A Critical Analysis of the Russian Draft Agreement Submitted to NATO Member States

21.02.2022

An old Russian expression goes “Даже орел не летает выше солнца” (“Even the eagle does not fly higher than the sun”). This piece of wisdom should be kept in mind during the current negotiations of Russia with the NATO member states (‘NATO MS’): as much as the sun is the mystical limit for the eagle’s cruising altitude, the Vienna Convention on the Law of Treaties (‘VCLT’) is the legal limit for the proposed Russia-NATO MS Agreement. That said, both limits, mystical and legal, are rather admonitions detached from the real world.

Contextual Background

Since the end of 2021, the situation at Ukraine’s border has been aggravating exponentially. In this context, Russia submitted its draft agreement, containing a demand of “security guarantees” from NATO MS, since the Russian Federation allegedly feels endangered by the NATO eastward enlargement. An additional draft agreement was submitted to the U.S. The two agreements mainly demand a cessation of NATO enlargement, cooperation with NATO partners, military deployments and exercises. Both the U.S. and NATO on behalf of its MS have rebuffed the drafts. The written rejections remain confidential, but some hints can be derived from statements by NATO Secretary-General Jens Stoltenberg and the Biden administration. Especially Russia’s demand to end NATO’s (eastward) expansion has been met with great opposition, based on the principle of sovereignty and each State’s right to choose its own security arrangements. Those principles were repeatedly emphasised and are claimed to be reflected in NATO’s ‘open door policy’ (disputably enshrined in Art. 10 NATO Treaty) and arguably acknowledged by Russia and the NATO MS (e.g. in the 1975 Helsinki Final Act, the 1990 Charter of Paris and the 1997 Russia NATO Founding Act).

The Proposed Agreement and Pacta Tertiis

The compatibility of the proposed agreement with the VCLT raises concerns under the pacta tertiis principle [Art. 34 VCLT] as the recent events convey the impression that Russia is trying to decide upon the fate of Ukraine’s NATO accession over Ukraine’s head. US President Biden’s statement “nothing about you without you” responds to this sentiment and, indeed, Russia’s security proposal reminds of the PCIJ Judgement Free Zones of Upper Savoy and the District of Gex. In line with the latter, Russia and NATO MS could have agreed decades ago in favour of European third states, including Ukraine, on the latter’s unconditional right to NATO accession [Art. 36 VCLT]. Assuming Russia and NATO MS would agree on the proposed agreement, this treaty would then revoke this unconditional right to accession to the detriment and against the wishes of Ukraine [Art. 37(2) VCLT].

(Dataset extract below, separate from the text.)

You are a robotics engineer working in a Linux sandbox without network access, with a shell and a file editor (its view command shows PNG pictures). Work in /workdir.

Already the Helsinki Final Act recognizes that every State has the right to belong to international organizations, to be party to bilateral or multilateral treaties including the right to be party to treaties of alliance. The Soviet Union, as well as the U.S. and all the then-existing European States except Albania, signed the – admittedly merely politically binding – Act. The equally non-legally binding Charter of Paris reaffirms the principles put forward in the Act. Ultimately, within the Russia-NATO Founding Act, the parties signed a legally binding document stating that both parties equally acknowledged “respect for […] all states’ […] inherent right to choose the means to ensure their own security.” Given the historical context, it can be argued that, by signing the Founding Act, the parties agreed to award every European State the right to join NATO if it so wished, which confirms NATO MS’ evolutionary interpretation of Art. 10 NATO Treaty. The proposed agreement would then revise the agreed upon ‘open door policy’. Since Ukraine has repeatedly expressed its desire to become part of NATO, thereby implicitly accepting the ‘right’ it was awarded by the Russia-NATO Founding Act in conjunction with Art. 10 NATO Treaty, depriving Ukraine of that right via the proposed agreement would accordingly require Ukraine’s consent, Art. 37(2) VCLT.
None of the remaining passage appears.